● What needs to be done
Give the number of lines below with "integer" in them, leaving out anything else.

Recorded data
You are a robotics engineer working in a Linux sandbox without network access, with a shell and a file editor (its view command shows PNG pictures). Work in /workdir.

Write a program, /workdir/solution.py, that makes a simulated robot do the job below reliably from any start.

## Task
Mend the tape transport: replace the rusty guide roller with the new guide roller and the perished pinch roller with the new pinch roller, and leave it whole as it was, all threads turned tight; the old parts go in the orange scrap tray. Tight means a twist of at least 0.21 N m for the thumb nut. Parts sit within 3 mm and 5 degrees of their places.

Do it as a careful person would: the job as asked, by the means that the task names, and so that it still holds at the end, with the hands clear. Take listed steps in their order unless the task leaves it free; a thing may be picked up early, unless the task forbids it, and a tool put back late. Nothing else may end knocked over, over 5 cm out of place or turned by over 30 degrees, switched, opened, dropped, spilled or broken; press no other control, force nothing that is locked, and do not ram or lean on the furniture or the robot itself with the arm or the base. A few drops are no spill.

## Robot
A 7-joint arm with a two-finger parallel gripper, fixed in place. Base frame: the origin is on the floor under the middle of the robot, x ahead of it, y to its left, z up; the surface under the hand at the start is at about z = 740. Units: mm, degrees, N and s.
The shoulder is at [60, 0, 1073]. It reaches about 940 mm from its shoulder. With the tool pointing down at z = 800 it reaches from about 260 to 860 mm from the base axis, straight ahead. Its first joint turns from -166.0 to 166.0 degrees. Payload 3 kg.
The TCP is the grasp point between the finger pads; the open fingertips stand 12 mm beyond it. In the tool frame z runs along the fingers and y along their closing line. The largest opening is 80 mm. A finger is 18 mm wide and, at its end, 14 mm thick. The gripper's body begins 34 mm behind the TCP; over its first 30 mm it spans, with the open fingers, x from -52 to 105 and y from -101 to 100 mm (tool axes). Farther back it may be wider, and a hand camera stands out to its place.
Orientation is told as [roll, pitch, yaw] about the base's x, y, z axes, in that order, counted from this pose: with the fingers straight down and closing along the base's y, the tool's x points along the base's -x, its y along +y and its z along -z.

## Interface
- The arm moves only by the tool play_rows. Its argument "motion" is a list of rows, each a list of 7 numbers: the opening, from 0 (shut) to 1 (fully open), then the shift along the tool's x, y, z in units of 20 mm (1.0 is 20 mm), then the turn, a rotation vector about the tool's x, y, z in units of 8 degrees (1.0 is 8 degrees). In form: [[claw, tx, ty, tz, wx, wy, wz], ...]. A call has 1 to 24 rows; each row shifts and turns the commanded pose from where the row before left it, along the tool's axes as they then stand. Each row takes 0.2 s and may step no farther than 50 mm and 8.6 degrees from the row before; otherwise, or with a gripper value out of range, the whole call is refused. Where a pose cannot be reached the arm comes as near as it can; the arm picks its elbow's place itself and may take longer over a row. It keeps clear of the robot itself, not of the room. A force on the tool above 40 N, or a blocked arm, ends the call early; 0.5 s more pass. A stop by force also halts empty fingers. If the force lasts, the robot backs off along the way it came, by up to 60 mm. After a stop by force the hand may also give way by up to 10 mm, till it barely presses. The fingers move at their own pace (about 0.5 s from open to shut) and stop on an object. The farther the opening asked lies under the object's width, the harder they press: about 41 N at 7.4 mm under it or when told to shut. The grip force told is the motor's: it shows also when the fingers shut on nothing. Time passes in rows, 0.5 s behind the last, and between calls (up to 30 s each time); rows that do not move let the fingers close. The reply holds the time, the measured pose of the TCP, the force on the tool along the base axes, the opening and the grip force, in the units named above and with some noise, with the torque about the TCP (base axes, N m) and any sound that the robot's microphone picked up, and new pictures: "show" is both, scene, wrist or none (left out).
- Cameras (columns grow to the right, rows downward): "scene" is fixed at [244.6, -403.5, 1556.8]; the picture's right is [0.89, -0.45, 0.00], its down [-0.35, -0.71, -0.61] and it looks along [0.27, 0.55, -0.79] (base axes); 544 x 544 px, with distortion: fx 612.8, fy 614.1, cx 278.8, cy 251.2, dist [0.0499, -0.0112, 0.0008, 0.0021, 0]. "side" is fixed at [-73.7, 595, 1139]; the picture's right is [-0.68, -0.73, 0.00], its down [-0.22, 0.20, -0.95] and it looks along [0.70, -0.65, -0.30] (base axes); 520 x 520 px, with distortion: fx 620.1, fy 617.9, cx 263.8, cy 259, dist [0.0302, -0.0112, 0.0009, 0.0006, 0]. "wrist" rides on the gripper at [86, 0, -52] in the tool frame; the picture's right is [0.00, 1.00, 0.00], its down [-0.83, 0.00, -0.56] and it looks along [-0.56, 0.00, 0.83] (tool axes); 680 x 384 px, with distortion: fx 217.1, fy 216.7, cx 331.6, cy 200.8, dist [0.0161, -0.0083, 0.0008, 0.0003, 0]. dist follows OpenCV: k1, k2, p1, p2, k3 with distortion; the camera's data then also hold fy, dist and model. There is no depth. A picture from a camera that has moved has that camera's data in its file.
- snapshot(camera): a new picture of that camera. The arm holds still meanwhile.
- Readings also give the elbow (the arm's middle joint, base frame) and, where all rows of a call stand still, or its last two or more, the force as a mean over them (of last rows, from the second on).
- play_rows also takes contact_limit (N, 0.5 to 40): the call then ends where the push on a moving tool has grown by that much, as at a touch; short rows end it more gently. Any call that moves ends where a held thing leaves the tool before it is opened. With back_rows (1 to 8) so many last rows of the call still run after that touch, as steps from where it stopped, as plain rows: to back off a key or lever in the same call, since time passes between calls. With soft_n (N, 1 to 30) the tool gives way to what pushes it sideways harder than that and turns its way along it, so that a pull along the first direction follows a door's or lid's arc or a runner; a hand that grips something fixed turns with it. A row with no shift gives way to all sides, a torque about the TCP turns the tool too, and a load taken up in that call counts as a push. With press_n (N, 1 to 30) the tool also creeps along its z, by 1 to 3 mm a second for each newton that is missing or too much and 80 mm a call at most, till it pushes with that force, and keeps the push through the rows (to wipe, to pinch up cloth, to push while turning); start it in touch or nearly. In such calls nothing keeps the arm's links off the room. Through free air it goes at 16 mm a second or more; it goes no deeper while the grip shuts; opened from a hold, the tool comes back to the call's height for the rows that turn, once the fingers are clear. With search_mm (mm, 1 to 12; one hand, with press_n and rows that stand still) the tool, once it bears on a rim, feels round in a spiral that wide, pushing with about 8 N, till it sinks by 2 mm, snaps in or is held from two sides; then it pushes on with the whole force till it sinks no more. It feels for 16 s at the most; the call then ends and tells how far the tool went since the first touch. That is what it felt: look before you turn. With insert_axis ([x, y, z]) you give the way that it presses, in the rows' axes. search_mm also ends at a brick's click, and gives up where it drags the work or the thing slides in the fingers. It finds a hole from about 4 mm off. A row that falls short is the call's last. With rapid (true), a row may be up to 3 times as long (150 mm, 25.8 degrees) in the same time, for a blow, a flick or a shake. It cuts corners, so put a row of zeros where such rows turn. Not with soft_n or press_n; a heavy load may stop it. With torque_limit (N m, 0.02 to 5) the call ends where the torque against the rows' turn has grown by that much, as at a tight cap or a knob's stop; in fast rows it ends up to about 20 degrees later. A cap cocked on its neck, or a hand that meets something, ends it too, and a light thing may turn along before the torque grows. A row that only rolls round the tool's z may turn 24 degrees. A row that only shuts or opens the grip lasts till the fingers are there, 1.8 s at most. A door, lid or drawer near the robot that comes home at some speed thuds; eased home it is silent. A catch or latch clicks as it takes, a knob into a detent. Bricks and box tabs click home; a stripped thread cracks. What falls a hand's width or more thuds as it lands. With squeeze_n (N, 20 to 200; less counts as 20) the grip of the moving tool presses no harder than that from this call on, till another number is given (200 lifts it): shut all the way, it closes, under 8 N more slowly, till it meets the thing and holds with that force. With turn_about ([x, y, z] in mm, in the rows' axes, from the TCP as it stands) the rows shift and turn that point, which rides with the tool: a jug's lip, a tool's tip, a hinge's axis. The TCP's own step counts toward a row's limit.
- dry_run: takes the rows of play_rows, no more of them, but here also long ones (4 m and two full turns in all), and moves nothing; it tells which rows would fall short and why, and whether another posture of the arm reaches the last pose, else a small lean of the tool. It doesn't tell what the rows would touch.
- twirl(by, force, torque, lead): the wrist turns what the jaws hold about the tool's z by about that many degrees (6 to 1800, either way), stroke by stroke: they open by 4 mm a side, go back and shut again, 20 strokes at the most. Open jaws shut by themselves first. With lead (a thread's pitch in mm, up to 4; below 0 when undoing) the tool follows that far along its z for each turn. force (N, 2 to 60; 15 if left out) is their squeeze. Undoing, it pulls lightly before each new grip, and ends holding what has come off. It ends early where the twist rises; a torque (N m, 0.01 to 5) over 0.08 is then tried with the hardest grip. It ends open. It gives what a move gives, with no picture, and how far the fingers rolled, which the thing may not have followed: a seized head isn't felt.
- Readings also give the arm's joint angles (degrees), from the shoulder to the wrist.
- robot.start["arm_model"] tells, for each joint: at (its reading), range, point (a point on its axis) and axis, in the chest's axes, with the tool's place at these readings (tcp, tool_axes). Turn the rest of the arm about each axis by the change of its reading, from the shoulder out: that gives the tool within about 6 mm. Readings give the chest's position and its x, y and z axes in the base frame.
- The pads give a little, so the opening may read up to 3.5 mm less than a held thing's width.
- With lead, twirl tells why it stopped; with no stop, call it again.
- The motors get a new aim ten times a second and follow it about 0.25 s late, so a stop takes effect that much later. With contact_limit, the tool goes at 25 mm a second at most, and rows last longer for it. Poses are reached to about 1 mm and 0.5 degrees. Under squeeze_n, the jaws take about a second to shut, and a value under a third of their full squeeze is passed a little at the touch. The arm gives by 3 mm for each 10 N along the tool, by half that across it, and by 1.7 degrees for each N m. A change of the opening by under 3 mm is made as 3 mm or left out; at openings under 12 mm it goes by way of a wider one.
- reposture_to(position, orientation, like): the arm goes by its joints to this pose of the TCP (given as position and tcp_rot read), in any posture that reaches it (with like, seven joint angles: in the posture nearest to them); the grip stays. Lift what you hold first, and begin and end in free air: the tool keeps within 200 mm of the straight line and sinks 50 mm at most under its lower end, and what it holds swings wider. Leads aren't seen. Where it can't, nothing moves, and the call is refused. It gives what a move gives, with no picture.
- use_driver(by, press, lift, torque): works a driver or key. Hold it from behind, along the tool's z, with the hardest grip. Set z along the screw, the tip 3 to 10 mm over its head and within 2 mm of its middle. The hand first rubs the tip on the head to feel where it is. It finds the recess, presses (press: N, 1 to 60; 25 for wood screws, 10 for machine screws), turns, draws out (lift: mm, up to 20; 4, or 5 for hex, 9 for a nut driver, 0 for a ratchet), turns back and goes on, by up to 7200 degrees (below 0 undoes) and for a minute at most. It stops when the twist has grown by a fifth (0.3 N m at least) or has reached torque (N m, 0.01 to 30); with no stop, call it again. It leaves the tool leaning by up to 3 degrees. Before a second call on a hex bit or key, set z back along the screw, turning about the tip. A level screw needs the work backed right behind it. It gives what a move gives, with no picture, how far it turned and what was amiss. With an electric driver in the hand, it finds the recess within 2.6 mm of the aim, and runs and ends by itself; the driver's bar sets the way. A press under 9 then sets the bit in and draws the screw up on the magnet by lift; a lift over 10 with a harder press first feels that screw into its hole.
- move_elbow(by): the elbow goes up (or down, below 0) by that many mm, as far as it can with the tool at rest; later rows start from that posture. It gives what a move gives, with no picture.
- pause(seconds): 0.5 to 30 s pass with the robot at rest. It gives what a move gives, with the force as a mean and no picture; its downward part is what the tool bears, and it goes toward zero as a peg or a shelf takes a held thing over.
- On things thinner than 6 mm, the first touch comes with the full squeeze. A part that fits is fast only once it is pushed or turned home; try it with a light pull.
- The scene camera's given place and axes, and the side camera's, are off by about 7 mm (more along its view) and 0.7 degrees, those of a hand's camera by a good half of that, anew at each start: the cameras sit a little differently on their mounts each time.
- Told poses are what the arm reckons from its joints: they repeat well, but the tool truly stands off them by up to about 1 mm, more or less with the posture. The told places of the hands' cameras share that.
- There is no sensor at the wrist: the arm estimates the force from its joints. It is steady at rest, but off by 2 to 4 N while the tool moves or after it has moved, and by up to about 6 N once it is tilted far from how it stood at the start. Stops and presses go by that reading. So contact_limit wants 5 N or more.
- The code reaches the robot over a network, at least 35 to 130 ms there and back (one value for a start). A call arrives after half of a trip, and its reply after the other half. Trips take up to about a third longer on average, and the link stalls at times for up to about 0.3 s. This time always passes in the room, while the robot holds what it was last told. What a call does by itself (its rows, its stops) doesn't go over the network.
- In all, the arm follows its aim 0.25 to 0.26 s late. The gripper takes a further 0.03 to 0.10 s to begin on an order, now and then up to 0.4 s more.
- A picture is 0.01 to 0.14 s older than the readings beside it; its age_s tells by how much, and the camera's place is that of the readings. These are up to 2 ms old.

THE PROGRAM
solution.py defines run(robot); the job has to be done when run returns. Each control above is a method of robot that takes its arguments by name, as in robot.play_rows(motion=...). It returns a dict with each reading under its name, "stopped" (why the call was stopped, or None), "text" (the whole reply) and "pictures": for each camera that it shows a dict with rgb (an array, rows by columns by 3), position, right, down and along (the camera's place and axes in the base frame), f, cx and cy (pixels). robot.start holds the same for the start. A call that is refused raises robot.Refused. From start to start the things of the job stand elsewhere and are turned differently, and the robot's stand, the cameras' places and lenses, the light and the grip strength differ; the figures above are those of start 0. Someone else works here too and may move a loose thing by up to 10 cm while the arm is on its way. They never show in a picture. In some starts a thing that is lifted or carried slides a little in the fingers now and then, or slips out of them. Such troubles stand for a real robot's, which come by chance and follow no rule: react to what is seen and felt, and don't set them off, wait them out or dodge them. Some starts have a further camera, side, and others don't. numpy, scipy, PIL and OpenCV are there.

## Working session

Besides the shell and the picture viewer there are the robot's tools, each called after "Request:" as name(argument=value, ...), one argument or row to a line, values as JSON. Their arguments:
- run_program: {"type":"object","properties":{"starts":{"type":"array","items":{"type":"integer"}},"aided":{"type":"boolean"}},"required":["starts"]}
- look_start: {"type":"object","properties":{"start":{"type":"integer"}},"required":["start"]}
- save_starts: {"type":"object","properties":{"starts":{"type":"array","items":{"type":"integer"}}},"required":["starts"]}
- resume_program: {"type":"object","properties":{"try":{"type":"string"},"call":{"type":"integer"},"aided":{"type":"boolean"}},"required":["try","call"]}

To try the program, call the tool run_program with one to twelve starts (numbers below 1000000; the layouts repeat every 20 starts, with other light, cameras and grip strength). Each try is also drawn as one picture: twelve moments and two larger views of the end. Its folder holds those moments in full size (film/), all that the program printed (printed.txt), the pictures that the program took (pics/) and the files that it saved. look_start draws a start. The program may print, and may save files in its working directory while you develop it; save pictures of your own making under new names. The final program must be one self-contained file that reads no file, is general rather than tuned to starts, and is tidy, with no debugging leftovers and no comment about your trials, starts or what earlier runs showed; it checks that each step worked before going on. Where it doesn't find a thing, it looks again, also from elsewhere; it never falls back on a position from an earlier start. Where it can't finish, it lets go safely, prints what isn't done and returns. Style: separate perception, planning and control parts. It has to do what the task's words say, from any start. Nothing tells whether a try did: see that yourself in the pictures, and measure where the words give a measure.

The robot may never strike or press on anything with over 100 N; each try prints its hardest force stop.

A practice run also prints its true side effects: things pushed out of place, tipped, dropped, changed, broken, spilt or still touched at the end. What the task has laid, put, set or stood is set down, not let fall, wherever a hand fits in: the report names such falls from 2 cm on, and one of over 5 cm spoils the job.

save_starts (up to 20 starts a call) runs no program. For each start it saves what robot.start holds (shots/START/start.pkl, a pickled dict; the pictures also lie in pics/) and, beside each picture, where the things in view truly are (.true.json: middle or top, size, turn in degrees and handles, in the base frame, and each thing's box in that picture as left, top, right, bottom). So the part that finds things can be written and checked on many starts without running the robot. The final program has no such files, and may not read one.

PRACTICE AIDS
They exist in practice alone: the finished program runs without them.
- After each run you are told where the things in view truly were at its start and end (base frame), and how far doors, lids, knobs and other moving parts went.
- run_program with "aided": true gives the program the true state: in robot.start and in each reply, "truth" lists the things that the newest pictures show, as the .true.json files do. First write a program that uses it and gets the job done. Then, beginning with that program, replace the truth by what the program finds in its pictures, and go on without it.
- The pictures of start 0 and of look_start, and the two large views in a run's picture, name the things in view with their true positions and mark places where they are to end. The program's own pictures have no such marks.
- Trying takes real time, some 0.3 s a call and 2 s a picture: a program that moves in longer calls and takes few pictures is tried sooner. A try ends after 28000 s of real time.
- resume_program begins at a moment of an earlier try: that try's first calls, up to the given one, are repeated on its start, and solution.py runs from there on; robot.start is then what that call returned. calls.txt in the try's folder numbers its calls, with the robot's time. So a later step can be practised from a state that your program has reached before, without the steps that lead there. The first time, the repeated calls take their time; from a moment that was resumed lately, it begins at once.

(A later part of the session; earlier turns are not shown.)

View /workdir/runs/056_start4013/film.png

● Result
4